Reworking Reebok

CANTON, Mass. – The images that sell Reebok sneakers these days are edgy.

One ad depicts the devil. Another has fingerprints on what appears to be a police booking form, as rapper 50 Cent advises buyers to “take advantage of today because tomorrow is not promised.”

A controversial television ad last year had 50 Cent, a former drug dealer who has rapped about being shot nine times, counting aloud the bullets that were fired at him. The rapper laughs and then looks into the camera as a voiceover asks, “Who do you plan to massacre next?” The ad was withdrawn in Great Britain.

Reebok’s “I am what I am” campaign is a significant shift for the sneaker brand that first gained traction pitching subtly styled, lightweight shoes to American women who embraced the aerobics phenomenon of the 1980s.

These days, there’s more money in selling to teenage males – a reality not lost on Adidas-Salomon AG, which completed a $3.8 billion buyout of Reebok International Ltd. Jan. 31 and plans to keep the Reebok brand name alive. Reebok’s profits rose more than 20 percent in 2003 and 2004, and were up 37 percent through the first nine months of 2005.

Adidas must now decide whether to stick with a marketing campaign that has yielded short-term sales gains among younger consumers. But the campaign is angering activists – although it has spurred no boycotts – and industry analysts say it risks alienating customers who prize sneaker performance over fashion.

“Promotion and marketing footwear, or any clothing, is not, and must not be, a moneymaking tool referencing gun violence, drugs or gangs,” said Liz Bishop-Goldsmith, president of Rosedale, N.Y.-based Mothers Against Guns.

Reebok, which has also featured rapper Jay-Z, has gone further than market leader Nike Inc. and other rivals in embracing hip-hop culture and youth-oriented entertainment alongside athletics.

As the aerobics craze cooled, the brand expanded into basketball, football and other sports, and signed endorsers including edgy basketball star Allen Iverson. Reebok’s hip-hop foray began in 2002 with the street-inspired “RbK” line, and in November the company announced it would begin producing Reebok-branded TV programs for a new Comcast Corp. on-demand hip-hop channel.

Reebok’s chief marketing officer, Dennis Baldwin, said market research conducted after a late 1990s sales downturn revealed Reebok needed to retrench in response to the changing youth market.

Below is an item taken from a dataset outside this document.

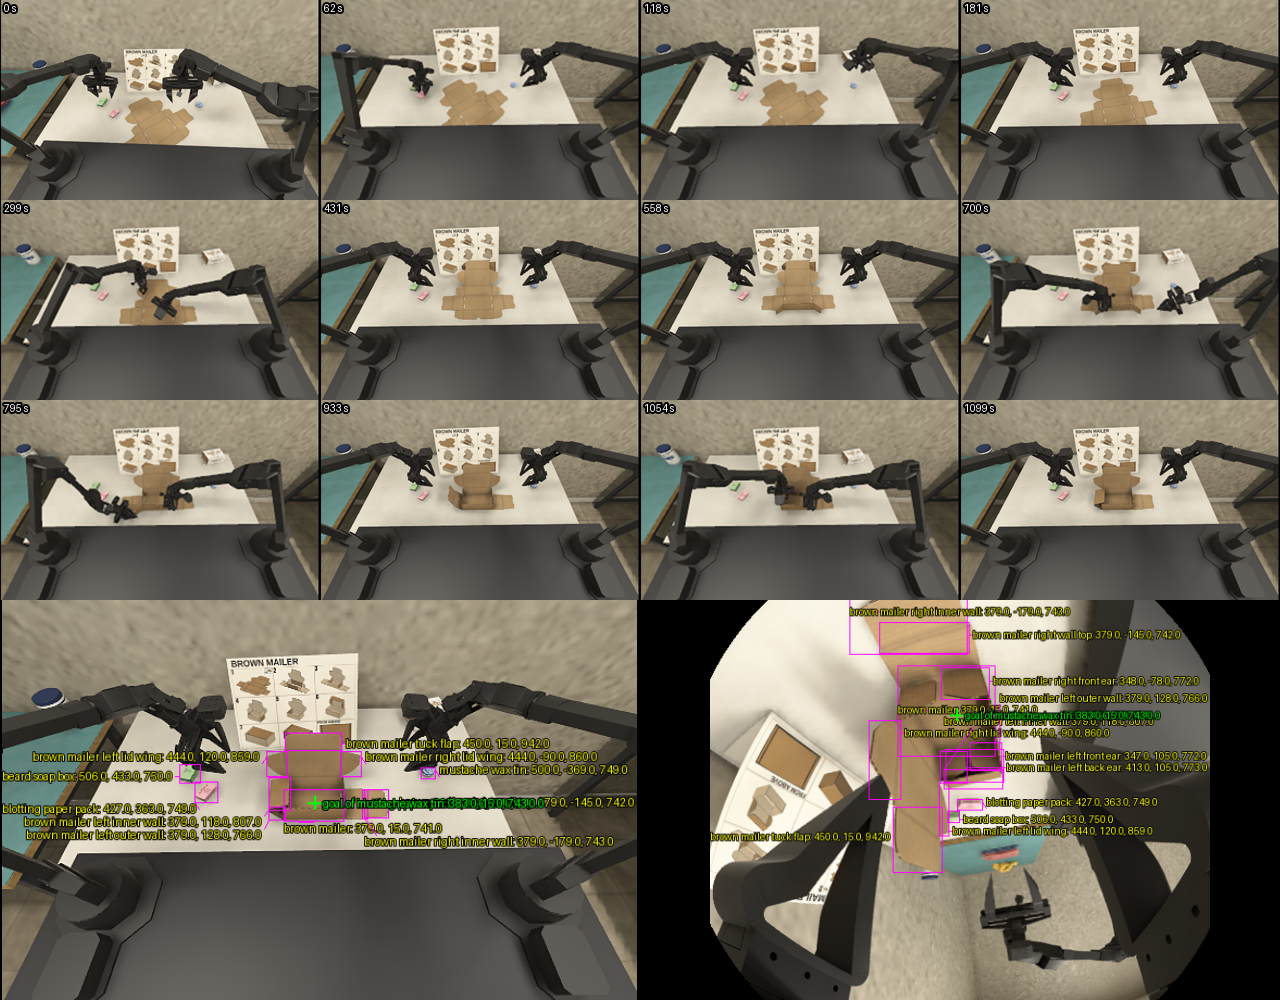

“They weren’t distinguishing between athletes and entertainers, and other things that were influencing youth culture,” Baldwin said in an interview at Reebok’s headquarters in Canton, 20 miles south of Boston. “So when we looked at the market, we said, ‘Yeah, Allen Iverson is incredibly influential, but so is Jay-Z.’”

Reebok’s “I am what I am” ads celebrate individual empowerment and overcoming adversity, Baldwin said. Alongside the bad-boy ads are some softer spots, including ads with actresses Lucy Liu and Christina Ricci.

Other Reebok endorsers have less than squeaky clean pasts that might scare away other companies. 50 Cent, whose real name is Curtis Jackson, and Jay-Z have made no secret of their drug-dealing pasts or difficult upbringings. Jay-Z used his real name, Shawn Carter, for a signature line of Reeboks known as “The S. Carter Collection,” which preceded 50 Cent’s “G-Unit” line.

The Congress of Racial Equality, a civil rights group, says Reebok promotes negative messages about black men.

“50 Cent was a drug dealer and proud of it,” CORE spokesman Niger Innis said. “The fact that corporations are going to reward that kind of behavior is an outrage.”